Devant le château, les yeux de Richard scintillèrent, son visage resta calme, et il dit posément : « Je sais que tu trouves mes capacités de combat faibles, et je ne m'en expliquerai pas. Tu me dis d'entrer dans le château par gentillesse, et je ne t'en veux pas. Cependant… pour être honnête, avec les animaux de la forêt qui déferlent de toutes parts, tu ne peux protéger qu'un seul flanc au maximum.

Donc entrer dans le château ne garantit pas la sécurité, une bête pourrait s'infiltrer et me blesser. Dehors, c'est plus sûr. Au moins, si m'arrive quelque chose, tu le verras et tu pourras m'aider.

Bien sûr, si tu penses que ma sécurité t'est indifférente et que tu as la flemme de me protéger, le fait de rester ici ne devrait pas poser de problème, non ? Ne t'inquiète pas, je ne t'embêterai pas, je peux même être utile. Même si je ne peux pas vaincre la plus faible des créatures, au moins… je peux attirer l'attention pour toi, non ? »

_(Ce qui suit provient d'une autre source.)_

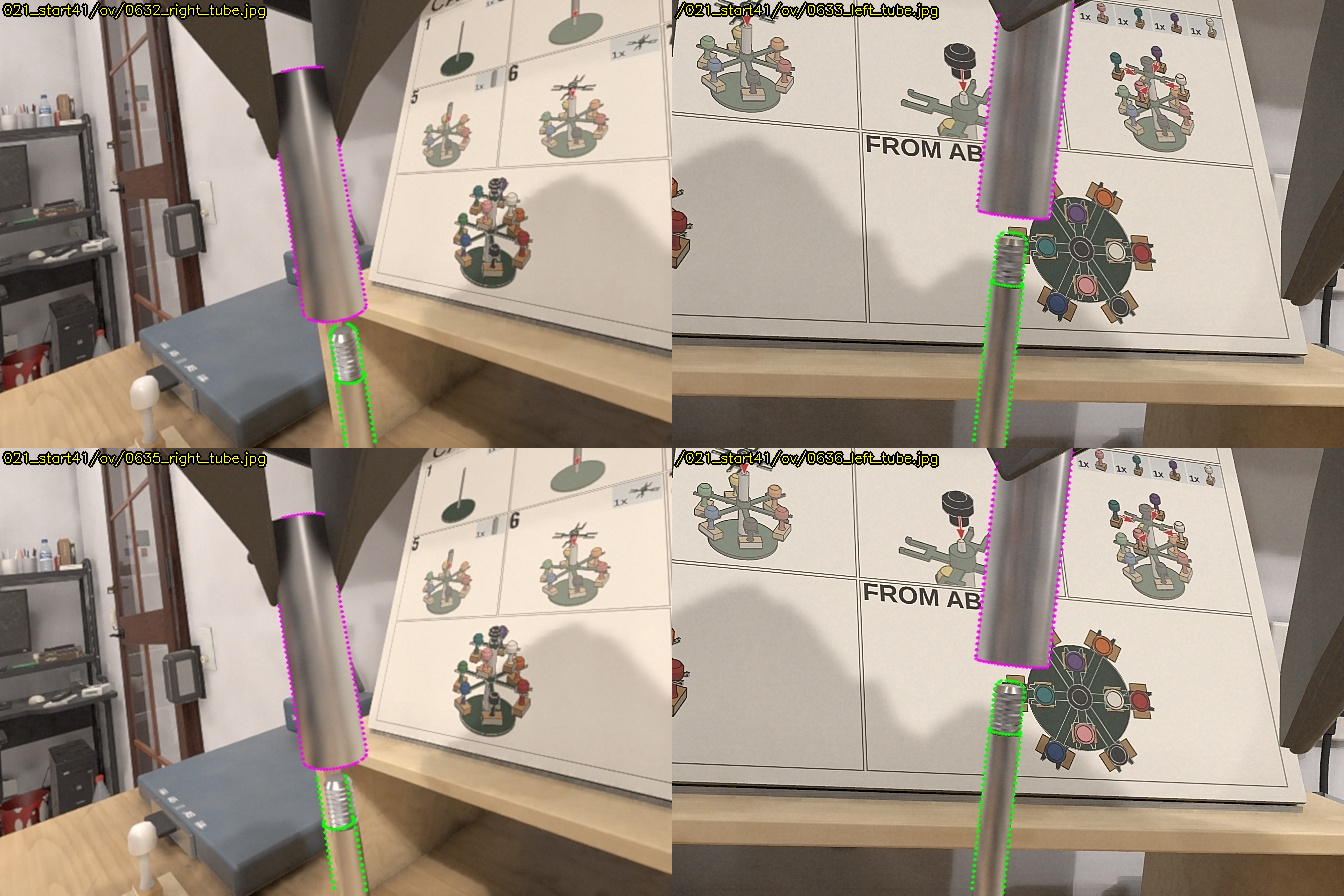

Pandora le dévisagea d'un air glacial, l'étudia longuement, mais ne dit finalement rien et se tourna à nouveau vers le bas de la colline.

Un bruit immensément assourdissant s'éleva, tandis que l'avant-garde des bêtes affolées gravissait la colline, apparaissant au sommet : renards, loups gris, chats sauvages, ours noirs…

Une multitude de bêtes frénétiques encerclait toute la colline de tous côtés, fixant Pandora comme une forteresse qu'elles devaient percer. De leurs gorges profondes montaient des grognements continus, leurs corps ramassés comme prêts à bondir à tout moment.

Pourtant, la première à attaquer ne fut pas elles, mais… Pandora.